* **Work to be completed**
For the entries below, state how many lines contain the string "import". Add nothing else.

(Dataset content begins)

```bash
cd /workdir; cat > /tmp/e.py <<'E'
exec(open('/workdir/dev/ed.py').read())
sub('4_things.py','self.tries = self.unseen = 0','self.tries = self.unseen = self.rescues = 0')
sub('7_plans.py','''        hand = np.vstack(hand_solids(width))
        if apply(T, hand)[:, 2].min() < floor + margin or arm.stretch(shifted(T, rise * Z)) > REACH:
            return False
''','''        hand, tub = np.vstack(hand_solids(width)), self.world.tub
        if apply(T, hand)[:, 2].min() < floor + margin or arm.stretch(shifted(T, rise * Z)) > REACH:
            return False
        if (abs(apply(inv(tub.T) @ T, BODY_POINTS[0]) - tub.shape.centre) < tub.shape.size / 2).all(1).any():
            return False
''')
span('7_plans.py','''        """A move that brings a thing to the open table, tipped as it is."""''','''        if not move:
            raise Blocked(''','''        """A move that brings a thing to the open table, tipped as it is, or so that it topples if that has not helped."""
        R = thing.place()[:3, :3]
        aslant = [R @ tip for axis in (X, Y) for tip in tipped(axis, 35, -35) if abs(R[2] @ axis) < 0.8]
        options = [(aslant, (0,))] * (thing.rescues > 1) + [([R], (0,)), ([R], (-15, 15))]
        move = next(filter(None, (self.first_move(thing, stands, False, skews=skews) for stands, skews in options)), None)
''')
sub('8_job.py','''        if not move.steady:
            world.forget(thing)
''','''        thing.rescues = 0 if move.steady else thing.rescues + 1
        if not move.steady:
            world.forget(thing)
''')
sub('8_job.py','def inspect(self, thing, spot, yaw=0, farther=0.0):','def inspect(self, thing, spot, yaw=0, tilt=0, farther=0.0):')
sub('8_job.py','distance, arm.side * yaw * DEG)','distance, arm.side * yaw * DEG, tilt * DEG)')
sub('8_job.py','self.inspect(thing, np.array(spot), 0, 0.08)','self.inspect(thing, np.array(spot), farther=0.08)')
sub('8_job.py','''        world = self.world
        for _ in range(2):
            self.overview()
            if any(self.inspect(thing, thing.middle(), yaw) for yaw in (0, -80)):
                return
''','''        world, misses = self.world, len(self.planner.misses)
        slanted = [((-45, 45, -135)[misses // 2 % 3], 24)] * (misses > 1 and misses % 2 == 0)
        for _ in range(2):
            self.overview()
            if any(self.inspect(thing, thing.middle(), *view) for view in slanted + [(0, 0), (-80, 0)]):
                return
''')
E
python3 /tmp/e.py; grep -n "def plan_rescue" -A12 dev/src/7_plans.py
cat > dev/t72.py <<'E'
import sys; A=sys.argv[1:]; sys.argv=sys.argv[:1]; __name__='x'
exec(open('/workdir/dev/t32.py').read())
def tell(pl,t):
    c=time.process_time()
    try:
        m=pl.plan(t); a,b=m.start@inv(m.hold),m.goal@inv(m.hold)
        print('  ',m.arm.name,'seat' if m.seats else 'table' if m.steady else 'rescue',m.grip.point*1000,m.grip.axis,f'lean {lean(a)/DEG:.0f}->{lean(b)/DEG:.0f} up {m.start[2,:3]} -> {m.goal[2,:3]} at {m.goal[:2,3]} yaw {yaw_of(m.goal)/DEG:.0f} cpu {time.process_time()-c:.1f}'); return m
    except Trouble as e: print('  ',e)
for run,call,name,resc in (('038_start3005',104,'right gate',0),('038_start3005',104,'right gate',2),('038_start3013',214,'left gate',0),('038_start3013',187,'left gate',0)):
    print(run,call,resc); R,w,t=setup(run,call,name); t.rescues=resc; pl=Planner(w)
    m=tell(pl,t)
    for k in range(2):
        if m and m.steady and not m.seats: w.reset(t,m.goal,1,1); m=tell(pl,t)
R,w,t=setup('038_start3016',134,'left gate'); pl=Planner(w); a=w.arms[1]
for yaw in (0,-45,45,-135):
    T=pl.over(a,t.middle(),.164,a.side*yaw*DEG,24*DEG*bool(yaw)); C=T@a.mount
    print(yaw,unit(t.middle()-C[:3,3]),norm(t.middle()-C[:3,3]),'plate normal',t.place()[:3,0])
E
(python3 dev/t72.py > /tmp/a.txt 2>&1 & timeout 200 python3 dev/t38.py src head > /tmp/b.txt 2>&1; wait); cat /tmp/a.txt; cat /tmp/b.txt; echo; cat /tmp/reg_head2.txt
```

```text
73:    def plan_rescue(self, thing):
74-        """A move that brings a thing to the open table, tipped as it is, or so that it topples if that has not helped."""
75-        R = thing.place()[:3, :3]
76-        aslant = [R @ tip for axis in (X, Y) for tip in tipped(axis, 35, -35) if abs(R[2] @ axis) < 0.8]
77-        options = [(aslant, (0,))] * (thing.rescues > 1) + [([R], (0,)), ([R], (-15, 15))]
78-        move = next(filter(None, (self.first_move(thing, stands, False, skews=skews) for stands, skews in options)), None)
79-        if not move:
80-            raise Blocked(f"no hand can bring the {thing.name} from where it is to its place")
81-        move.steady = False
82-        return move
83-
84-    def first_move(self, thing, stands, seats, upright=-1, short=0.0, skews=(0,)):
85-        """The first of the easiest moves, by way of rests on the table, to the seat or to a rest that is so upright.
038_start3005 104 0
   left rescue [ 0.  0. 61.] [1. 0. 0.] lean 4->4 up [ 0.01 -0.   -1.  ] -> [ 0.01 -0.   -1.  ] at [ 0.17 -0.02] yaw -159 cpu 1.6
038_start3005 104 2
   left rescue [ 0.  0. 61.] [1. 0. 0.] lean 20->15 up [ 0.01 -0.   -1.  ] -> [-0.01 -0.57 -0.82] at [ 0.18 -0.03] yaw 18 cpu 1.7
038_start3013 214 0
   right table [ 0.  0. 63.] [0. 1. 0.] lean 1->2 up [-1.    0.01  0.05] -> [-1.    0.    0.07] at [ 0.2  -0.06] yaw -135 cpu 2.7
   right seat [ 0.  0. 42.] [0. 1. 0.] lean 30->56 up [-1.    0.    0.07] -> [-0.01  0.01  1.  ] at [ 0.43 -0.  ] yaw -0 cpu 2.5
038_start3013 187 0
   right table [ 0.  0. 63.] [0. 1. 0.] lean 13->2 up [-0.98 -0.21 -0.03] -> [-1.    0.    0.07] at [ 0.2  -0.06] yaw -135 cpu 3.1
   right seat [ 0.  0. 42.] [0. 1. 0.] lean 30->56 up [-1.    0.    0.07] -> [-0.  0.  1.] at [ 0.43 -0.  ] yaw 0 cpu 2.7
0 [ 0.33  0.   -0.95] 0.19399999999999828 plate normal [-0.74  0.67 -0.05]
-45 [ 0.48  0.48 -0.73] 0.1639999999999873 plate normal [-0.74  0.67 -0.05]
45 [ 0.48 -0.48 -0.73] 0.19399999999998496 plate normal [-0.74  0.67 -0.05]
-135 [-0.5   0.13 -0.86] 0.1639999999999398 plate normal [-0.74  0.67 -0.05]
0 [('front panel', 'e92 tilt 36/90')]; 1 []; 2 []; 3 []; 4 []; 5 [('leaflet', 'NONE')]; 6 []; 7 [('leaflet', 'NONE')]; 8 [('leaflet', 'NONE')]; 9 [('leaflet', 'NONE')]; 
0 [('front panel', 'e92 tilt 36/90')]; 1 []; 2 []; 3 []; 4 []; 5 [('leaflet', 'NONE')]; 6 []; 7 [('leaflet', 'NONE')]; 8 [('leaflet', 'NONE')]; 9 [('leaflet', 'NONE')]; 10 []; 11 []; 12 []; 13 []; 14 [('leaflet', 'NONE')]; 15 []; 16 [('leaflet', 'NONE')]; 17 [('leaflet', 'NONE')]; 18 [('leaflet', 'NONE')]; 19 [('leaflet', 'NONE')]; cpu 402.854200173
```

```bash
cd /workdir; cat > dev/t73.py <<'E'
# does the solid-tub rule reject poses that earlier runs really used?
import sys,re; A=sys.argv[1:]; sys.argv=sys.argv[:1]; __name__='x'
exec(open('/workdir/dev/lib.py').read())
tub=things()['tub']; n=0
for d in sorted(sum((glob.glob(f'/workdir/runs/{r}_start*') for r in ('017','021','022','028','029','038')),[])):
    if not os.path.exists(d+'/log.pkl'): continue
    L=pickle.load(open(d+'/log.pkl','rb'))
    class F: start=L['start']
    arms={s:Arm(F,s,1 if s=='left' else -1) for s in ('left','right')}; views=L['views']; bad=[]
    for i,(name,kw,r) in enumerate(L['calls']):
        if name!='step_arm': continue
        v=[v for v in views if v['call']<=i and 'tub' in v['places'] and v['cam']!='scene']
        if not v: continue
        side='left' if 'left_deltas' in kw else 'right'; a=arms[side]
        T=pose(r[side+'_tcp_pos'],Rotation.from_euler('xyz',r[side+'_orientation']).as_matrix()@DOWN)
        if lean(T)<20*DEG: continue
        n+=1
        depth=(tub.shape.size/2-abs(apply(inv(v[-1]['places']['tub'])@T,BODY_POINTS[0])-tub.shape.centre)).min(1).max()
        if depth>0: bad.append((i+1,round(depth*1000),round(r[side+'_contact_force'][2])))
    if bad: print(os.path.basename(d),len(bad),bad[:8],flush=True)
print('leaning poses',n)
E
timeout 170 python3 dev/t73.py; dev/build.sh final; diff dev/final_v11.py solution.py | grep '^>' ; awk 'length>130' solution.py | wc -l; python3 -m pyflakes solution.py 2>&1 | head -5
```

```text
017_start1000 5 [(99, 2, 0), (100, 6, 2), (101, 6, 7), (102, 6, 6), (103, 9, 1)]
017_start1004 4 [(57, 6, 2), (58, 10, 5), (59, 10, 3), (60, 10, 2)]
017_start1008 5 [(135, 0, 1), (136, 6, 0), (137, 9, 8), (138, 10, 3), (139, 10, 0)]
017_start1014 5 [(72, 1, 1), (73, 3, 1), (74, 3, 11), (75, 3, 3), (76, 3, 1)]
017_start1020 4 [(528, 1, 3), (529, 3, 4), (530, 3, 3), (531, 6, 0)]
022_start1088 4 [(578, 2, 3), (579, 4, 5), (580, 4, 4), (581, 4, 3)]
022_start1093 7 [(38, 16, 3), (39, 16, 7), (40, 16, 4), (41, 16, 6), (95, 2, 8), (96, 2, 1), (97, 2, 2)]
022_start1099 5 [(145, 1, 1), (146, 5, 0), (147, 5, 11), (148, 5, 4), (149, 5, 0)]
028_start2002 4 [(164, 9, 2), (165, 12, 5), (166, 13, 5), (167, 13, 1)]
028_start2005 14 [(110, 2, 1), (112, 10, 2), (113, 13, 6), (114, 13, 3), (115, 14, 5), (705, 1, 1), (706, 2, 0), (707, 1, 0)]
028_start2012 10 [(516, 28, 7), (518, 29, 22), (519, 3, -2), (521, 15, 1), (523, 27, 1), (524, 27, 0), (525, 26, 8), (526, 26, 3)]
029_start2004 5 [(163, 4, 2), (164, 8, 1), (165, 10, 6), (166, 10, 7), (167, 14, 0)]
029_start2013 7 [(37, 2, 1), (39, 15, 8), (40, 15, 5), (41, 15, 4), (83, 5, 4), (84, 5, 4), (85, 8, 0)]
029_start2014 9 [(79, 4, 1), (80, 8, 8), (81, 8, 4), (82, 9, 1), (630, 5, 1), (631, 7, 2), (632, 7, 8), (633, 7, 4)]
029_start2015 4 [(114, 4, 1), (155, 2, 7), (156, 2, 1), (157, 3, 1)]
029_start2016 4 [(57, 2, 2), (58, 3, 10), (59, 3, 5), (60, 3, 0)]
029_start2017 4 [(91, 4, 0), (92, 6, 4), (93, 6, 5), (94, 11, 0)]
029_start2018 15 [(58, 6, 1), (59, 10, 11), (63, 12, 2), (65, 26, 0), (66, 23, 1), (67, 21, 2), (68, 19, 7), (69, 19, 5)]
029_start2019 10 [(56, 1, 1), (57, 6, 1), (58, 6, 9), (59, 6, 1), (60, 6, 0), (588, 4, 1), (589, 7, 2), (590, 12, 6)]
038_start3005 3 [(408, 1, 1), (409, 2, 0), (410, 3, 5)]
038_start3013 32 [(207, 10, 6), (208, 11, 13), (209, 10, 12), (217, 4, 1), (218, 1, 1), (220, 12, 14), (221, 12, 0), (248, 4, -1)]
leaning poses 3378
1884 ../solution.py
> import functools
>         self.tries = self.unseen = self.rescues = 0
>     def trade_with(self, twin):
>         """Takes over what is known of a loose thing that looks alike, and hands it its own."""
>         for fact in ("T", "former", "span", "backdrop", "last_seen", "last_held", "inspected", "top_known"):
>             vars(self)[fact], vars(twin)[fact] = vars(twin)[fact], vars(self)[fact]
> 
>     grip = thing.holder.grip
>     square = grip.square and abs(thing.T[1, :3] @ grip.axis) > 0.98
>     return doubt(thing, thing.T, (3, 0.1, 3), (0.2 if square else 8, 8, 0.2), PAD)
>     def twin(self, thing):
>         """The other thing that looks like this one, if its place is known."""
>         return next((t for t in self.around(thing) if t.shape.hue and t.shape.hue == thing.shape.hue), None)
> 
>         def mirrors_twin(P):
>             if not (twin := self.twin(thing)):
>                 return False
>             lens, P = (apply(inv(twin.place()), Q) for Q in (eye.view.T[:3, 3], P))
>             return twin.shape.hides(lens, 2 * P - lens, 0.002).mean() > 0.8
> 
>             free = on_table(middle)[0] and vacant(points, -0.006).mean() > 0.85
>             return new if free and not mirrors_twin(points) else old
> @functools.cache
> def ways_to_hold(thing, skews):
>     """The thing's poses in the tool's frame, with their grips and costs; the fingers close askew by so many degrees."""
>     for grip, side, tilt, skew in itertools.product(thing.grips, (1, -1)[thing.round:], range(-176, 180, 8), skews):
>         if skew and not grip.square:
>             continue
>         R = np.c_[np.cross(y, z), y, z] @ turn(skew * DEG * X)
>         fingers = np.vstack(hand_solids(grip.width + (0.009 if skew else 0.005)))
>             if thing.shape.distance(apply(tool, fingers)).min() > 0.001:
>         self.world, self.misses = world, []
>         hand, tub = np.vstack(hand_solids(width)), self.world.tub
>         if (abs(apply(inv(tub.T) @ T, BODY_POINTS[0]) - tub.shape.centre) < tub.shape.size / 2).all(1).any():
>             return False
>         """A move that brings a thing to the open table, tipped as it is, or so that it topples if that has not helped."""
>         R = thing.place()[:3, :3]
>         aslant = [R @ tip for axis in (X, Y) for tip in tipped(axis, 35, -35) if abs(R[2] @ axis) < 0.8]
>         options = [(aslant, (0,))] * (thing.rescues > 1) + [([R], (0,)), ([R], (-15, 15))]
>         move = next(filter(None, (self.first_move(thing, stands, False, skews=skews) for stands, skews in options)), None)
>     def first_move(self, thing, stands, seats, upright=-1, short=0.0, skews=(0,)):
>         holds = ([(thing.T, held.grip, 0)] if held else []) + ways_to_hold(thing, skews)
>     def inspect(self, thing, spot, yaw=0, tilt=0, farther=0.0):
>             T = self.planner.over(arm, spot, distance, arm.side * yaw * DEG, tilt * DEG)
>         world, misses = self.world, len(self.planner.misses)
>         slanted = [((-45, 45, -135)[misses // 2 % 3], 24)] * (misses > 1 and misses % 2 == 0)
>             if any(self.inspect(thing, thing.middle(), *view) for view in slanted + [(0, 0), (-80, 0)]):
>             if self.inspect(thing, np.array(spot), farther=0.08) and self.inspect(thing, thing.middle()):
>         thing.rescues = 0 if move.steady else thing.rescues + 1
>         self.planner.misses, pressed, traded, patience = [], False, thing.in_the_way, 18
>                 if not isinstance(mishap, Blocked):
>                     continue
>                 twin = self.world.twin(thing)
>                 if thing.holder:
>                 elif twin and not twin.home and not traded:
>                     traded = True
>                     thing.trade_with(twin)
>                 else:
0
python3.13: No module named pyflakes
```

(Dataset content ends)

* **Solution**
3